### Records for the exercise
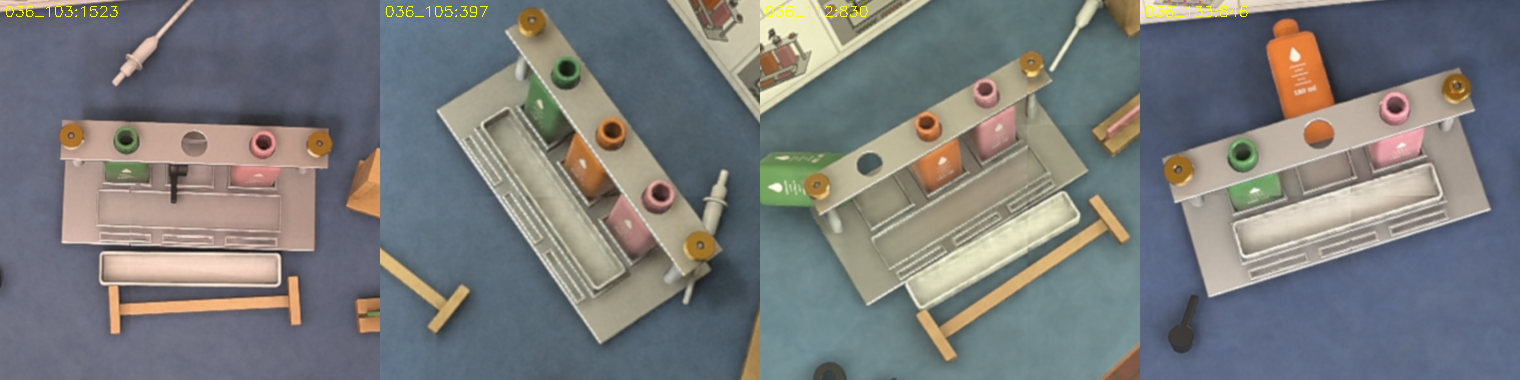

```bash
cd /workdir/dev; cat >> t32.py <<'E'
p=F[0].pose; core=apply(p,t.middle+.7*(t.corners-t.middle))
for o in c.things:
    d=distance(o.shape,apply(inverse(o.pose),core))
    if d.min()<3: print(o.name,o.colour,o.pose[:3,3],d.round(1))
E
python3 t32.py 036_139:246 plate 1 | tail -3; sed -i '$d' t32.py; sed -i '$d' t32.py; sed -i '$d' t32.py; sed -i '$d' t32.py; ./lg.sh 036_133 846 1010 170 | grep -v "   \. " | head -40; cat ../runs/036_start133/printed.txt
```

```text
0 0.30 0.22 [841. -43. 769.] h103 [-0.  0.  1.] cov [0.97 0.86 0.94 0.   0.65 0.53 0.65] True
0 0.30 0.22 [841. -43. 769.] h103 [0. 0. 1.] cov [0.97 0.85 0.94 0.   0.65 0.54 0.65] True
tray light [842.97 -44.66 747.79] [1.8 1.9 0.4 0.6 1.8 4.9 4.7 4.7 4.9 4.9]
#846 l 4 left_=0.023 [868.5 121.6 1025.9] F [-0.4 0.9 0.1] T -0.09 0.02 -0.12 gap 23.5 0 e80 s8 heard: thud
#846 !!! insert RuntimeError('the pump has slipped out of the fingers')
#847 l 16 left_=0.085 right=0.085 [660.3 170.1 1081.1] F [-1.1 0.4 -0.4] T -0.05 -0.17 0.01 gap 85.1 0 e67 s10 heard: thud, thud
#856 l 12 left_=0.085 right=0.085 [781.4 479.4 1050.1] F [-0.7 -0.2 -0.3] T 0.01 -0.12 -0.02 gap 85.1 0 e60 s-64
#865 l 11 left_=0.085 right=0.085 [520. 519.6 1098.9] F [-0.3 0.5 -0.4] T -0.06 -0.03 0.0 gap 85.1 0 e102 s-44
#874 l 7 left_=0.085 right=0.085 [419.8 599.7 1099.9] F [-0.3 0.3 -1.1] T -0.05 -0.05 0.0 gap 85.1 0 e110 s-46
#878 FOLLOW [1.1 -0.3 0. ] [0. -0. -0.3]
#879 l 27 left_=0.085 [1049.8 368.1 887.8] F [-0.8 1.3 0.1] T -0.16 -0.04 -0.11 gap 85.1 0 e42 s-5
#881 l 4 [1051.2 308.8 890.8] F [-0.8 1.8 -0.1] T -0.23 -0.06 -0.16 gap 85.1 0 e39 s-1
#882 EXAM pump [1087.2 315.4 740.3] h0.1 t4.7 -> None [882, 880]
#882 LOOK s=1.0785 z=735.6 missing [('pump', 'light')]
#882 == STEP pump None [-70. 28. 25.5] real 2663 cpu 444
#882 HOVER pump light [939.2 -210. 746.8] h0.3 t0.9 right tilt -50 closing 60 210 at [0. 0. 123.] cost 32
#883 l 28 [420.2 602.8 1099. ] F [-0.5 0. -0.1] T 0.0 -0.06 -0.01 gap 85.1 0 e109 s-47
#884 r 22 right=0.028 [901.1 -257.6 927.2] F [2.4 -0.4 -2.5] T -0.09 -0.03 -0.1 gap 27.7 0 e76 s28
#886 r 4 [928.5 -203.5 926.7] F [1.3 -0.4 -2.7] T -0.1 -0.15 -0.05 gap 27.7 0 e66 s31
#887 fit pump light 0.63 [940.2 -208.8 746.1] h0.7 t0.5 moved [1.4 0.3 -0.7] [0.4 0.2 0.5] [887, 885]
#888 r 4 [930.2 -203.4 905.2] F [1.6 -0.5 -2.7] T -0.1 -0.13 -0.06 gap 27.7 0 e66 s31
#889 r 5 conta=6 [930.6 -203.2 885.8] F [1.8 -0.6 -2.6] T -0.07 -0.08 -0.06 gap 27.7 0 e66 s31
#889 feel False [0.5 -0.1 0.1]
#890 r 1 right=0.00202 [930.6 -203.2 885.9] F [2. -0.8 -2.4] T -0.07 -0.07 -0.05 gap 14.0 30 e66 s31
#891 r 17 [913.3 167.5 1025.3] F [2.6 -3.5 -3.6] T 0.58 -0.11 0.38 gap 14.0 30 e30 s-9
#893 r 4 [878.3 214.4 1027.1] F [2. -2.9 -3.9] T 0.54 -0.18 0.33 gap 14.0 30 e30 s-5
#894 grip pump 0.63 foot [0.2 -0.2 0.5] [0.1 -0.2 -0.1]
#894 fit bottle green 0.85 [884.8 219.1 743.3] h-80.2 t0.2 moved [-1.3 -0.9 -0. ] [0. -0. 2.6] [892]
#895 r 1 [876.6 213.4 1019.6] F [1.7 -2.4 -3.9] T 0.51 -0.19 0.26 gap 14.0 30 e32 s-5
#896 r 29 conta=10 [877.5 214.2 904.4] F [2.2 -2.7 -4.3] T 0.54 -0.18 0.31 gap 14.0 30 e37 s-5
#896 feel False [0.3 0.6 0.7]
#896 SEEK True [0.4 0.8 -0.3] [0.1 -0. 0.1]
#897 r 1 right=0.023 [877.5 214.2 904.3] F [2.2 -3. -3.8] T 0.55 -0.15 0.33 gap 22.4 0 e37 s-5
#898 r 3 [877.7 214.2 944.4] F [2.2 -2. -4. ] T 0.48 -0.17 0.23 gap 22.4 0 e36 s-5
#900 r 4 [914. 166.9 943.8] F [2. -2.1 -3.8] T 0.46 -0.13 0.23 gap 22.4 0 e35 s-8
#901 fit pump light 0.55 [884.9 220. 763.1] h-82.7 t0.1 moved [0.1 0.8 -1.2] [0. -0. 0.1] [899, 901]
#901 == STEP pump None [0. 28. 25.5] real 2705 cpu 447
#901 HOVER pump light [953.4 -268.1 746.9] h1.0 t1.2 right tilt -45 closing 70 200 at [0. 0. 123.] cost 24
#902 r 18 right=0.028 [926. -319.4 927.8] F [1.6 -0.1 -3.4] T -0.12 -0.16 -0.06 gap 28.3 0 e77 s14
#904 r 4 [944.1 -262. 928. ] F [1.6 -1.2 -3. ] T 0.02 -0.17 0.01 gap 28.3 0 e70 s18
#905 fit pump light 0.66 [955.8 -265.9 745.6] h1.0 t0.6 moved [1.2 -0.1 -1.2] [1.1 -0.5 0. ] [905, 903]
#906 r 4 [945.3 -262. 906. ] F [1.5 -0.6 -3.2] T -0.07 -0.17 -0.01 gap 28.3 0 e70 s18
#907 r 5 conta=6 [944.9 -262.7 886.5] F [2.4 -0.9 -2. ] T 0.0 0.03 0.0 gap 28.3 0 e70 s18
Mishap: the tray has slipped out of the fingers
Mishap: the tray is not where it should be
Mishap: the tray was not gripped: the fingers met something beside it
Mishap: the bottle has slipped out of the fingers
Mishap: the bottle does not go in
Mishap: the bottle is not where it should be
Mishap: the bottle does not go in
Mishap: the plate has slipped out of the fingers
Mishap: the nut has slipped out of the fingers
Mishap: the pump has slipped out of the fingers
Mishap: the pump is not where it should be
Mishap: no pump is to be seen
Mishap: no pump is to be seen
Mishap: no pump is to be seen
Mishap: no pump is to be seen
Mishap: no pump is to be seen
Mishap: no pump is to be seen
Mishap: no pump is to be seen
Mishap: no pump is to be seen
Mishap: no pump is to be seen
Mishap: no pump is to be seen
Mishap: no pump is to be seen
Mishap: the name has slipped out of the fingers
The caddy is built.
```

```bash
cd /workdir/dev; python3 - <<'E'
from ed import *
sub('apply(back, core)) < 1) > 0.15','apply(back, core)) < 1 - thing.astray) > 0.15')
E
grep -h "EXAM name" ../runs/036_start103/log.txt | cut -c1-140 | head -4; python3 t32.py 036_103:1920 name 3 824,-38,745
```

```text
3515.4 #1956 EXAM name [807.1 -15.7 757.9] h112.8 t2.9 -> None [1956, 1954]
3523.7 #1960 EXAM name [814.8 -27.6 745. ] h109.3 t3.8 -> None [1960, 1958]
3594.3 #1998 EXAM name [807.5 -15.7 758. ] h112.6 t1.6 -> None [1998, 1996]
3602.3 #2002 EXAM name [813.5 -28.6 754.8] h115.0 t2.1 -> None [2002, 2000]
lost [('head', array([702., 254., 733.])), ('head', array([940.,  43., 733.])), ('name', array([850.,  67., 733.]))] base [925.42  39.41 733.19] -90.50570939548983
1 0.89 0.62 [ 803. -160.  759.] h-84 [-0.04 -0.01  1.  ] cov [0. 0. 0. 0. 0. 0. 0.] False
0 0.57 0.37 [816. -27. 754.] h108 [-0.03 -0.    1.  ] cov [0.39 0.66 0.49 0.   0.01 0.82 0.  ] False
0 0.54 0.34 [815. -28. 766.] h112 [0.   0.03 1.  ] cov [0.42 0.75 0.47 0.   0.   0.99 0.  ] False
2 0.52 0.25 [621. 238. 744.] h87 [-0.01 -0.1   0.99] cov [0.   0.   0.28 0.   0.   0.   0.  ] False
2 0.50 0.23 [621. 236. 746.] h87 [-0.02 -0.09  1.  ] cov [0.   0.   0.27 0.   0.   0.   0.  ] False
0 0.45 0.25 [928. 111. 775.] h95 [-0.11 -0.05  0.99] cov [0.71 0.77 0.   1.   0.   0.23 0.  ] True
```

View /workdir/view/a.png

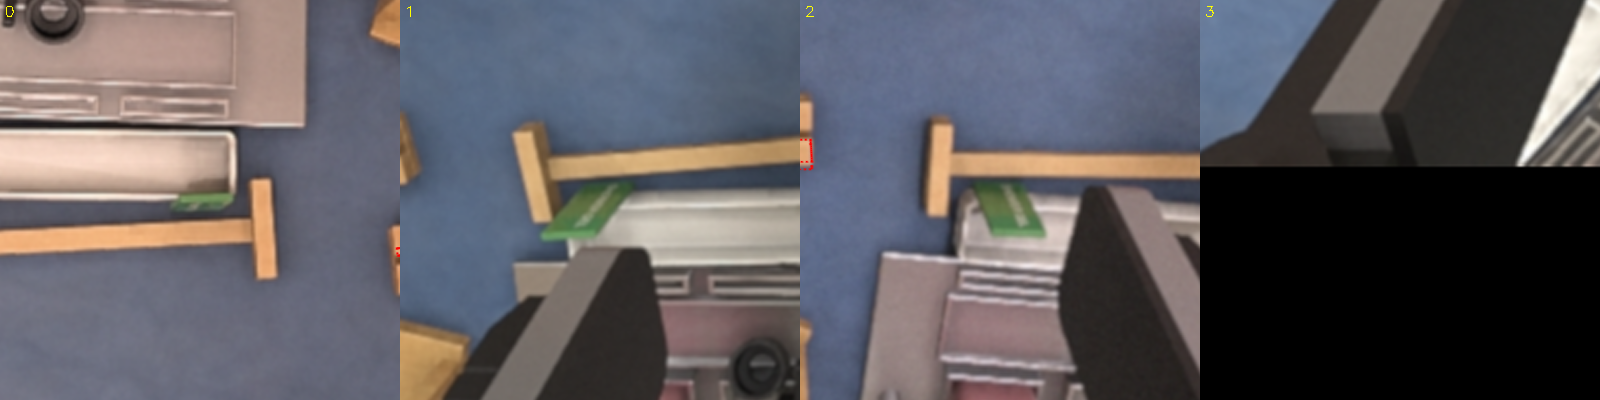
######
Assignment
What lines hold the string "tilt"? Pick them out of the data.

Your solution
#882 HOVER pump light [939.2 -210. 746.8] h0.3 t0.9 right tilt -50 closing 60 210 at [0. 0. 123.] cost 32
#901 HOVER pump light [953.4 -268.1 746.9] h1.0 t1.2 right tilt -45 closing 70 200 at [0. 0. 123.] cost 24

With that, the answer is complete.